Tag Archives: Tesla Model S

Plug It In, Plug It In

Image 7Yesterday was National Plug In Day and owners of electric vehicles all over the country are gathering this weekend to educate the rest of us about how great these rides are.

Did you know that, right now, there are ten 100% electric cars on the market?  You can buy any of these right now!  And there are eight combo electric and gasoline cars available for purchase if you don’t feel comfortable making the switch to electricity all at once.

Charging Station In Use

Charging Station In Use

My favorite electric car is the Tesla Motors’ Model S.  Why do I love Tesla?  They’ve made electric cars cool.  Just take a peek at the Roadster!  The business model makes sense. The Roadster was my first love but way out of my price range.  But I wouldn’t dare look down on them for that.  These owners were first adopters and invested in the company.  They helped pave the way for the next model.  The price has come down considerably for the Model S, and with the next model (rumors say it’s the Model E), the price will come down even more.

Tesla Roadster

Tesla Roadster

 

Electric cars are made here in America with American energy.  Electricity is a much better power source than gasoline in many ways.  Think of the miles the oil travels, the spills, and the processing that goes into converting it to gas.  Even though electricity isn’t perfect (ie. nuclear and coal), the environmental impact is nothing to take lightly.  Not only do electric cars cut out all of that oil processing and transportation, but driving an electric vehicle also gives off absolutely no CO2 emissions.  Electric utilities have extra energy at night when demand is very low, as the plants have to continue to run.  So, some utility companies are giving owners of electric cars cheaper rates for charging their cars at night.

Tesla Model S

Tesla Model S

Maintenance is very minimal with electric cars.  No oil changes, engine flushes, or routine 3,000- or 5,000-mile trips to the auto mechanic.  An electric engine has hardly any moving parts, so that eliminates the usual amount of maintenance needed.  So, if you’re looking at the overall cost of operating a car – not just the initial purchase price – an electric car is vastly superior.

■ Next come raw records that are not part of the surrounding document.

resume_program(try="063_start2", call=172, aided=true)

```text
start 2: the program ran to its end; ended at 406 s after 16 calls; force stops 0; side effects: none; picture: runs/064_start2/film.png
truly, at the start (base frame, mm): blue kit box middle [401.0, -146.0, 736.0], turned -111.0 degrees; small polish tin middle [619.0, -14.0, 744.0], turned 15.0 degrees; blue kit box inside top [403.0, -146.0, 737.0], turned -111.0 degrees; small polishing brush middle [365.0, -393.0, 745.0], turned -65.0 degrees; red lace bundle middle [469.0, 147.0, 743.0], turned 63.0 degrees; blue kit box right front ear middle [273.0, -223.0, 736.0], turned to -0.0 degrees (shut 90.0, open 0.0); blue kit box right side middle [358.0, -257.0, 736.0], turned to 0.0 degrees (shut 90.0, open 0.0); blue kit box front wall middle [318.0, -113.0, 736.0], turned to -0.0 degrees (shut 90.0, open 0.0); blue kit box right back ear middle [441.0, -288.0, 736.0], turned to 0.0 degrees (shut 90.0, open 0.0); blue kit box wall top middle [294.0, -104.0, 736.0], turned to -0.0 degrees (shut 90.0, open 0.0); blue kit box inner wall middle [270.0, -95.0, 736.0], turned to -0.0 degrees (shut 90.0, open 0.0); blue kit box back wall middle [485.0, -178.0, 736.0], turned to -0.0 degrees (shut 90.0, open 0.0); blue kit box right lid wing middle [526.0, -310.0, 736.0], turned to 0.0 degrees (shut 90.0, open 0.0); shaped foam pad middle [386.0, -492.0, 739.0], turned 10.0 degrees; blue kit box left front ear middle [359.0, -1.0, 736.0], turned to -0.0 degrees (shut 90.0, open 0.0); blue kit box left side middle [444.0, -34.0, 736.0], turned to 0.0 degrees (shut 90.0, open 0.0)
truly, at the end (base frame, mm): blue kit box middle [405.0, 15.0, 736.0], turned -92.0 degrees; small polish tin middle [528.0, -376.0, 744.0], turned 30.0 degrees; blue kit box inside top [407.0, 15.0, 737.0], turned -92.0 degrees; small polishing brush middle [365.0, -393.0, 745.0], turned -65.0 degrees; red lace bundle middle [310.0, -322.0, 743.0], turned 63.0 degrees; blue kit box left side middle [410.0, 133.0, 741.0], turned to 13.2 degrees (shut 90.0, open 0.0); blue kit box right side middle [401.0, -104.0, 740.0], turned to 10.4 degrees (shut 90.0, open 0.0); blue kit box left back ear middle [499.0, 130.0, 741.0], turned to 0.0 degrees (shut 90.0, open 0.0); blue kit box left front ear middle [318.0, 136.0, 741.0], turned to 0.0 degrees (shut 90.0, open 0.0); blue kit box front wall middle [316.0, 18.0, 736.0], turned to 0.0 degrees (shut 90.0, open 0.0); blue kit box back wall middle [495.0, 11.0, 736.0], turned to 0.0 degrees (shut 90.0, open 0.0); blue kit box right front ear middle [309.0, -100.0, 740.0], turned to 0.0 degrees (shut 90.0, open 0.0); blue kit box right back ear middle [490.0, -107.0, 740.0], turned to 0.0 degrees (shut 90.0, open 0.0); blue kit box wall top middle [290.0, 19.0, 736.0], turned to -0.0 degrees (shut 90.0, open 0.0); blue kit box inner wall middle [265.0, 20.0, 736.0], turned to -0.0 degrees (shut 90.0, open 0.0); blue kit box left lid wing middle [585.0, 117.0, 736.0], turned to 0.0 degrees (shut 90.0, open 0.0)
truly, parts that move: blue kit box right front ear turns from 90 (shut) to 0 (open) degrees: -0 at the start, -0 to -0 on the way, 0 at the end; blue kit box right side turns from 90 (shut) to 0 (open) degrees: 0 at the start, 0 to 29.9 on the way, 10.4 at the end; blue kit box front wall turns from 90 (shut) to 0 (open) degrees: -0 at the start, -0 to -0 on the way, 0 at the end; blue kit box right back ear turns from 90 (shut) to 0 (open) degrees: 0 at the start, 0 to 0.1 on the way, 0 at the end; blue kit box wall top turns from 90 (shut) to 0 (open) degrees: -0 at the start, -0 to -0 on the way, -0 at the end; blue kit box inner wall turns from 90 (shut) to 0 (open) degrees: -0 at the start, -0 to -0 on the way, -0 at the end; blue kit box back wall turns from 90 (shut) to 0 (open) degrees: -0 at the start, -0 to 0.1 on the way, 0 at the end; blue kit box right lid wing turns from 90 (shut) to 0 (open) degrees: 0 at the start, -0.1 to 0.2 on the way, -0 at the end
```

Range is one of the concerns people raise when talking about electric cars.  That is quickly becoming alleviated.  Tesla has been partnering with Solar City to place solar charging stations at owners’ homes and at Supercharging stations around the U.S. and Europe.  They have a fantastic map showing the expansion of their Superchargers. Model S drivers who have selected this option can charge their cars at Supercharging stations very quickly – half a charge in 20 minutes!  And with the range of the Model S being 265 miles on a full charge, that’s the quickest out there!  And it’s free!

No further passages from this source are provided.